The first series spanned from issues 1289 to 1332, drawn by David Sutherland. The second and third series was illustrated by frequent adventure story artist Sandy Calder (also illustrated for General Jumbo and Danny's Deep-Sea Iron Fish). The third series finished in 1971 in issue 1494. Thirty-two years later, Billy the Cat reappeared in issue 3195 with a new series designed by Wayne Thomson, which ran for a month until issue 3200. Nigel Dobbyn illustrated the 2005 nine-issue reboot, and Barrie Appleby illustrated the 2008 reboot, which featured after Laura Howell's one-off strip from the 70th anniversary issue.

Grange would return in his original 20th century run in Billy the Cat and Katie. Illustrated by Sandy Calder, Grange is joined by his cousin Kathleen, whose parents are visiting the United States and is sent to stay with him until they return. She is made Katie the Cat (sometimes Katie Cat) with an identical uniform, and identical abilities and gadgets. The stories had two series that finished Billy the Cat's 20th century sagas, ending in issue 1677. The second was the only serialised story Billy the Cat would have in the magazine, in which Kathleen and William go on a school trip cruise.

=== Subsequent appearances ===
==== The Beano ====
The superhuman vigilante did not stop featuring in the Beano franchise after he disappeared in 1974. The Billy the Cat stories have featured frequently in The Beano Annual from since 1969. 2008's edition was a notorious three-part story where Billy the Cat discovers the antagonist is General Jumbo, mind-controlled by his army model Private Pike. 2010's edition featured William the Cat, a similar-themed superhero strip set in the Victorian era, revealed to be Grange's imagination during a school trip to a museum. He and Katie Cat joined 253 characters on a double-page spread in 2019's annual in celebration of the 80th anniversary.

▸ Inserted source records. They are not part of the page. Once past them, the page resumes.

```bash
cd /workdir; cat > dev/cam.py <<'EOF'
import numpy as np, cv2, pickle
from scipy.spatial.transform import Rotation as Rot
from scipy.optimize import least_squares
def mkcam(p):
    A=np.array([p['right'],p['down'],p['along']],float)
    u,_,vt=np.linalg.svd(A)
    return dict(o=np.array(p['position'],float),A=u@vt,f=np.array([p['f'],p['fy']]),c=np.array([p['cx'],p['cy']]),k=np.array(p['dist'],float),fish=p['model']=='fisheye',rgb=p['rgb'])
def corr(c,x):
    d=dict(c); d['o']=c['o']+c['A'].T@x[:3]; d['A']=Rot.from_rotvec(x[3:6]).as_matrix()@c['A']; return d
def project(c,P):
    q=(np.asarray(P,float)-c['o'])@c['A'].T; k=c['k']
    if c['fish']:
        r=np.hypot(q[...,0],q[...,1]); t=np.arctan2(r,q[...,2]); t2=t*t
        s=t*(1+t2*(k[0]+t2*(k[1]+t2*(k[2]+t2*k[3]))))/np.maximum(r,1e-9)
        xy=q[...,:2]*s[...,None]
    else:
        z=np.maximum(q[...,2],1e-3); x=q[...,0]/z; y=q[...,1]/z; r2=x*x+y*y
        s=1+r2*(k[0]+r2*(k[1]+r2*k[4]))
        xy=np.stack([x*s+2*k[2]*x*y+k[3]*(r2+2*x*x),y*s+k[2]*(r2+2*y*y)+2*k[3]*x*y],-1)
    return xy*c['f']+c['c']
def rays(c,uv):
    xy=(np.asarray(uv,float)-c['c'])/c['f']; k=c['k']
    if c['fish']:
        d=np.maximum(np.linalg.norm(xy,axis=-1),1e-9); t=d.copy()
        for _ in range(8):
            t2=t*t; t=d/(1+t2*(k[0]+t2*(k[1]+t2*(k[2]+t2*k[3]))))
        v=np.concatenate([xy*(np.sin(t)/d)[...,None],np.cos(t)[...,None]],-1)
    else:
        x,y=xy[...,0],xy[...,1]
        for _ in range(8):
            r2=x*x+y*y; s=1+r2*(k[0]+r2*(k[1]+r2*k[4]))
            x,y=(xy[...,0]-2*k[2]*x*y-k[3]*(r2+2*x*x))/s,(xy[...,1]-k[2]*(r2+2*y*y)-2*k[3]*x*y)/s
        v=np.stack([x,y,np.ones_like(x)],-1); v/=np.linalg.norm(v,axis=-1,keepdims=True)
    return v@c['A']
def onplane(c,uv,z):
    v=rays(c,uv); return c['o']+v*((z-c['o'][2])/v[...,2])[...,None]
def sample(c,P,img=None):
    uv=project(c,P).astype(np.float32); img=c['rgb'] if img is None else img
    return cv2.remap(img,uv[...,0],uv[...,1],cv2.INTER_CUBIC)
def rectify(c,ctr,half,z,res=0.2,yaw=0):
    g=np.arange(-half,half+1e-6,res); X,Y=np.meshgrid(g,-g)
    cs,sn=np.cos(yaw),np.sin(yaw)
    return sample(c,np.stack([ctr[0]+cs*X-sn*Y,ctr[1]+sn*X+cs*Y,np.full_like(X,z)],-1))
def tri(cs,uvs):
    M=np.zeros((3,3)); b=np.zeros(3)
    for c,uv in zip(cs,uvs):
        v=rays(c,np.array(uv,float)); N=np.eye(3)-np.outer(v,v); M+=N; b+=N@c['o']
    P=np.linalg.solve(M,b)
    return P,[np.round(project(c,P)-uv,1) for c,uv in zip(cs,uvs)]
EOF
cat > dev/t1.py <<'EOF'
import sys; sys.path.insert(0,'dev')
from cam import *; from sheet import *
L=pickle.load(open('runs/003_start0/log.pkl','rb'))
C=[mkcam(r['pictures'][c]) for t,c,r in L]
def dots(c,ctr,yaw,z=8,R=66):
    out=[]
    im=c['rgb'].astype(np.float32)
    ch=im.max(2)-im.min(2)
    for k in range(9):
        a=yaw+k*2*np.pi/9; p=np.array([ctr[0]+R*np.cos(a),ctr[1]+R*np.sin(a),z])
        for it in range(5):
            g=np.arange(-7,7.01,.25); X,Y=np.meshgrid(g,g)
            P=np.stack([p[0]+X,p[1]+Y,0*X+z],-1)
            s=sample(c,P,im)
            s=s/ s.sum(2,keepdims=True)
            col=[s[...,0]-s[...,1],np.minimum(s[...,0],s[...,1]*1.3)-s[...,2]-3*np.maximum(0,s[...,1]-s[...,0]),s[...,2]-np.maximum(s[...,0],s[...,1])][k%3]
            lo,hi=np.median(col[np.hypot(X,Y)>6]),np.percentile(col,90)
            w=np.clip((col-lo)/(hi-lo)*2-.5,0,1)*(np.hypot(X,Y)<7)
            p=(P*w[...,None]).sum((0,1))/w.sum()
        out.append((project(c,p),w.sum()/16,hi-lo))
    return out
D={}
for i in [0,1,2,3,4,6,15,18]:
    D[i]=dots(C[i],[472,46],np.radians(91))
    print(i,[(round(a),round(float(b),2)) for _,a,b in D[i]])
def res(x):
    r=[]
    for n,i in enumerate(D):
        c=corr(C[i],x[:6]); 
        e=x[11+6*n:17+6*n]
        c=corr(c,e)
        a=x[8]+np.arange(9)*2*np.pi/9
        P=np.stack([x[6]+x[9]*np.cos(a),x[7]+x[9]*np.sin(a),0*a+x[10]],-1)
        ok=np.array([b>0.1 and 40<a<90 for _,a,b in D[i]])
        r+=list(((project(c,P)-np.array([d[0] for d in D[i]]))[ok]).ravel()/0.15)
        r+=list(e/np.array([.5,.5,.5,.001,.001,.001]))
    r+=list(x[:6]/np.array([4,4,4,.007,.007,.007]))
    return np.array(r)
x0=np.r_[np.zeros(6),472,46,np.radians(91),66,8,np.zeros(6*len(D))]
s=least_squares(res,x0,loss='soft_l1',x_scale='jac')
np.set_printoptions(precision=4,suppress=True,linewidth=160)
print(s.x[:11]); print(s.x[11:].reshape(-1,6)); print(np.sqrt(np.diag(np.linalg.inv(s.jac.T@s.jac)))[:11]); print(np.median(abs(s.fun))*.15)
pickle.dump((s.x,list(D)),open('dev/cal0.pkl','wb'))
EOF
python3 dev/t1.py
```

He also appeared in The Beano Summer Specials of 1968, 1970, 1972, 1973, and 1988.

==== DC Thomson ====
Grange's series has been revived frequently throughout DC Thomson's history, notably showing him in other stages in his life. Although Grange (and cousin Kathleen)'s age was never specified, Buddys Billy the Cat series depicted him as looking notably older, possibly his late teens, and the story relocated to Marham, finishing in issue 128.

In 2013, The Digital Dandys shared universe story Retro Active featured Kathleen in her Katie Cat persona joining the superhero team, and an adult William had a supporting role, revealing he was now a police officer in charge of the force's Costumed Crime Division. Years before, Billy the Cat appeared in The Dandys Comic Cuts section between November 1986 and March 1988.

A reprint featured in issue 171 of Classics from the Comics along with other reprints from several superheroes by DC Thomson.

== Reception and legacy ==
Billy the Cat and his series was popular enough to be passed amongst DC Thomson's children's magazines. However, readers became curious about Grange's history before his parents' deaths. Former reader David Carman wrote online fanfiction to give William and Kathleen an (unofficial) origin story, which DC Thomson approved.